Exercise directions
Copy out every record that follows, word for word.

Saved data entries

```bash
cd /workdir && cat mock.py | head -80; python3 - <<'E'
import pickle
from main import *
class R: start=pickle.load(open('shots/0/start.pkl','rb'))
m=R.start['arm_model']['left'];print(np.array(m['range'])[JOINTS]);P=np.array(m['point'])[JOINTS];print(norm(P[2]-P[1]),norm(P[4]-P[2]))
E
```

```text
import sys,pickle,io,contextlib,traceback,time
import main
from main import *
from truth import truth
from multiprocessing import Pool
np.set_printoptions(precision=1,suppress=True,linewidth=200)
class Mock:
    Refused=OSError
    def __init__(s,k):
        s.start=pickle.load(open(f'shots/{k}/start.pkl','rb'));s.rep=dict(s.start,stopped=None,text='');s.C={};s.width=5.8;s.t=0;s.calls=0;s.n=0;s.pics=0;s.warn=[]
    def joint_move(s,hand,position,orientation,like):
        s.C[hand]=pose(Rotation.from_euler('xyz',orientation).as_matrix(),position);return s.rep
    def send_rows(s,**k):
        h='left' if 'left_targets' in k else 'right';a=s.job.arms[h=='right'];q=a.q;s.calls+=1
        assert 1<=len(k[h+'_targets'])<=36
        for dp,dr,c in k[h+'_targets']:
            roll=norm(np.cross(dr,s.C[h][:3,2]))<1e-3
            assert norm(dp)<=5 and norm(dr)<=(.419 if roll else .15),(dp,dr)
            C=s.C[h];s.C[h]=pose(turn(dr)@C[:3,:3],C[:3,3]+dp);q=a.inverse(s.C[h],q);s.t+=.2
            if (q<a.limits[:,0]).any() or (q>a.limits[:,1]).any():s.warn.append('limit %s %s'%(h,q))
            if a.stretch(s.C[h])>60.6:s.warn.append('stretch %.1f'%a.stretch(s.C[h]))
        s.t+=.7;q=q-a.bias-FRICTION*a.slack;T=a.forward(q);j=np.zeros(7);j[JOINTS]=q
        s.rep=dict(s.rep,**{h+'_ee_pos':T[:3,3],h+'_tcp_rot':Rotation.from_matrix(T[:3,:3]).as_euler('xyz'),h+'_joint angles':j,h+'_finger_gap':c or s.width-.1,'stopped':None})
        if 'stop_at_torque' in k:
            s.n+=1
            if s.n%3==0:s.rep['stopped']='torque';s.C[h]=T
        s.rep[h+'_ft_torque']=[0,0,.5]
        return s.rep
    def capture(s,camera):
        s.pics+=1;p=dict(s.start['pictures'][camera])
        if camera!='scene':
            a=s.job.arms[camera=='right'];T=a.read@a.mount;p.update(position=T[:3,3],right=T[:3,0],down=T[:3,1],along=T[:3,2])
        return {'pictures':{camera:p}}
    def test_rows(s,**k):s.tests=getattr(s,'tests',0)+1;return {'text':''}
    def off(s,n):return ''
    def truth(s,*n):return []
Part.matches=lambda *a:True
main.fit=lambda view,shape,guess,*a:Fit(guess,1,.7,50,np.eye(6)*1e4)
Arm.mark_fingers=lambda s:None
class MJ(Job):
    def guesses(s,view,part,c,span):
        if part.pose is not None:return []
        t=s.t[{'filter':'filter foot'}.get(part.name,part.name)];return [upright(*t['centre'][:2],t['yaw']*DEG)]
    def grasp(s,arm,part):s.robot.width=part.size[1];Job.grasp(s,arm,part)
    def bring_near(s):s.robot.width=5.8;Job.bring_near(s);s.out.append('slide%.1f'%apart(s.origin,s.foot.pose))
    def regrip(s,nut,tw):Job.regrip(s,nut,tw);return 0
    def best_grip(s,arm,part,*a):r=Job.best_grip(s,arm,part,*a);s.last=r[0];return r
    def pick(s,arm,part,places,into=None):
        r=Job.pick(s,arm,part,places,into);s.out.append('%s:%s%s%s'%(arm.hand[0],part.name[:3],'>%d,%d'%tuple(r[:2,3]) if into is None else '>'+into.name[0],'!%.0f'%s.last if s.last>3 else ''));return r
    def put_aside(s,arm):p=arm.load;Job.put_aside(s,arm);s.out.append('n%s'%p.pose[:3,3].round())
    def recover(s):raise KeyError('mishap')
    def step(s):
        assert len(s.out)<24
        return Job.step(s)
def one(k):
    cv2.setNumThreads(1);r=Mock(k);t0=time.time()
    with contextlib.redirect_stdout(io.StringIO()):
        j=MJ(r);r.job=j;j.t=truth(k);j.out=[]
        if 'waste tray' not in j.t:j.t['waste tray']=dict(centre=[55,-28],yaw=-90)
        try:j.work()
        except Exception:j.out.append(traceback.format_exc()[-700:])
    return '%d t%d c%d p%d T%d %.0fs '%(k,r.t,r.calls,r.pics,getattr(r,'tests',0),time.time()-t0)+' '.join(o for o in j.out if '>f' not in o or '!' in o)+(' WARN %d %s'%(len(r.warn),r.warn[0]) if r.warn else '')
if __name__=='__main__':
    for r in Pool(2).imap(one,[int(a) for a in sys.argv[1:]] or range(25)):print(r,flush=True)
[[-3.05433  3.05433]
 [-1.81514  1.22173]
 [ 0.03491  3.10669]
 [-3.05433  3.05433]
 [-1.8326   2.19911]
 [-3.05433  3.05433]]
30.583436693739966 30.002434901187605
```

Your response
```bash
cd /workdir && cat mock.py | head -80; python3 - <<'E'
import pickle
from main import *
class R: start=pickle.load(open('shots/0/start.pkl','rb'))
m=R.start['arm_model']['left'];print(np.array(m['range'])[JOINTS]);P=np.array(m['point'])[JOINTS];print(norm(P[2]-P[1]),norm(P[4]-P[2]))
E
```

```text
import sys,pickle,io,contextlib,traceback,time
import main
from main import *
from truth import truth
from multiprocessing import Pool
np.set_printoptions(precision=1,suppress=True,linewidth=200)
class Mock:
    Refused=OSError
    def __init__(s,k):
        s.start=pickle.load(open(f'shots/{k}/start.pkl','rb'));s.rep=dict(s.start,stopped=None,text='');s.C={};s.width=5.8;s.t=0;s.calls=0;s.n=0;s.pics=0;s.warn=[]
    def joint_move(s,hand,position,orientation,like):
        s.C[hand]=pose(Rotation.from_euler('xyz',orientation).as_matrix(),position);return s.rep
    def send_rows(s,**k):
        h='left' if 'left_targets' in k else 'right';a=s.job.arms[h=='right'];q=a.q;s.calls+=1
        assert 1<=len(k[h+'_targets'])<=36
        for dp,dr,c in k[h+'_targets']:
            roll=norm(np.cross(dr,s.C[h][:3,2]))<1e-3
            assert norm(dp)<=5 and norm(dr)<=(.419 if roll else .15),(dp,dr)
            C=s.C[h];s.C[h]=pose(turn(dr)@C[:3,:3],C[:3,3]+dp);q=a.inverse(s.C[h],q);s.t+=.2
            if (q<a.limits[:,0]).any() or (q>a.limits[:,1]).any():s.warn.append('limit %s %s'%(h,q))
            if a.stretch(s.C[h])>60.6:s.warn.append('stretch %.1f'%a.stretch(s.C[h]))
        s.t+=.7;q=q-a.bias-FRICTION*a.slack;T=a.forward(q);j=np.zeros(7);j[JOINTS]=q
        s.rep=dict(s.rep,**{h+'_ee_pos':T[:3,3],h+'_tcp_rot':Rotation.from_matrix(T[:3,:3]).as_euler('xyz'),h+'_joint angles':j,h+'_finger_gap':c or s.width-.1,'stopped':None})
        if 'stop_at_torque' in k:
            s.n+=1
            if s.n%3==0:s.rep['stopped']='torque';s.C[h]=T
        s.rep[h+'_ft_torque']=[0,0,.5]
        return s.rep
    def capture(s,camera):
        s.pics+=1;p=dict(s.start['pictures'][camera])
        if camera!='scene':
            a=s.job.arms[camera=='right'];T=a.read@a.mount;p.update(position=T[:3,3],right=T[:3,0],down=T[:3,1],along=T[:3,2])
        return {'pictures':{camera:p}}
    def test_rows(s,**k):s.tests=getattr(s,'tests',0)+1;return {'text':''}
    def off(s,n):return ''
    def truth(s,*n):return []
Part.matches=lambda *a:True
main.fit=lambda view,shape,guess,*a:Fit(guess,1,.7,50,np.eye(6)*1e4)
Arm.mark_fingers=lambda s:None
class MJ(Job):
    def guesses(s,view,part,c,span):
        if part.pose is not None:return []
        t=s.t[{'filter':'filter foot'}.get(part.name,part.name)];return [upright(*t['centre'][:2],t['yaw']*DEG)]
    def grasp(s,arm,part):s.robot.width=part.size[1];Job.grasp(s,arm,part)
    def bring_near(s):s.robot.width=5.8;Job.bring_near(s);s.out.append('slide%.1f'%apart(s.origin,s.foot.pose))
    def regrip(s,nut,tw):Job.regrip(s,nut,tw);return 0
    def best_grip(s,arm,part,*a):r=Job.best_grip(s,arm,part,*a);s.last=r[0];return r
    def pick(s,arm,part,places,into=None):
        r=Job.pick(s,arm,part,places,into);s.out.append('%s:%s%s%s'%(arm.hand[0],part.name[:3],'>%d,%d'%tuple(r[:2,3]) if into is None else '>'+into.name[0],'!%.0f'%s.last if s.last>3 else ''));return r
    def put_aside(s,arm):p=arm.load;Job.put_aside(s,arm);s.out.append('n%s'%p.pose[:3,3].round())
    def recover(s):raise KeyError('mishap')
    def step(s):
        assert len(s.out)<24
        return Job.step(s)
def one(k):
    cv2.setNumThreads(1);r=Mock(k);t0=time.time()
    with contextlib.redirect_stdout(io.StringIO()):
        j=MJ(r);r.job=j;j.t=truth(k);j.out=[]
        if 'waste tray' not in j.t:j.t['waste tray']=dict(centre=[55,-28],yaw=-90)
        try:j.work()
        except Exception:j.out.append(traceback.format_exc()[-700:])
    return '%d t%d c%d p%d T%d %.0fs '%(k,r.t,r.calls,r.pics,getattr(r,'tests',0),time.time()-t0)+' '.join(o for o in j.out if '>f' not in o or '!' in o)+(' WARN %d %s'%(len(r.warn),r.warn[0]) if r.warn else '')
if __name__=='__main__':
    for r in Pool(2).imap(one,[int(a) for a in sys.argv[1:]] or range(25)):print(r,flush=True)
[[-3.05433  3.05433]
 [-1.81514  1.22173]
 [ 0.03491  3.10669]
 [-3.05433  3.05433]
 [-1.8326   2.19911]
 [-3.05433  3.05433]]
30.583436693739966 30.002434901187605
```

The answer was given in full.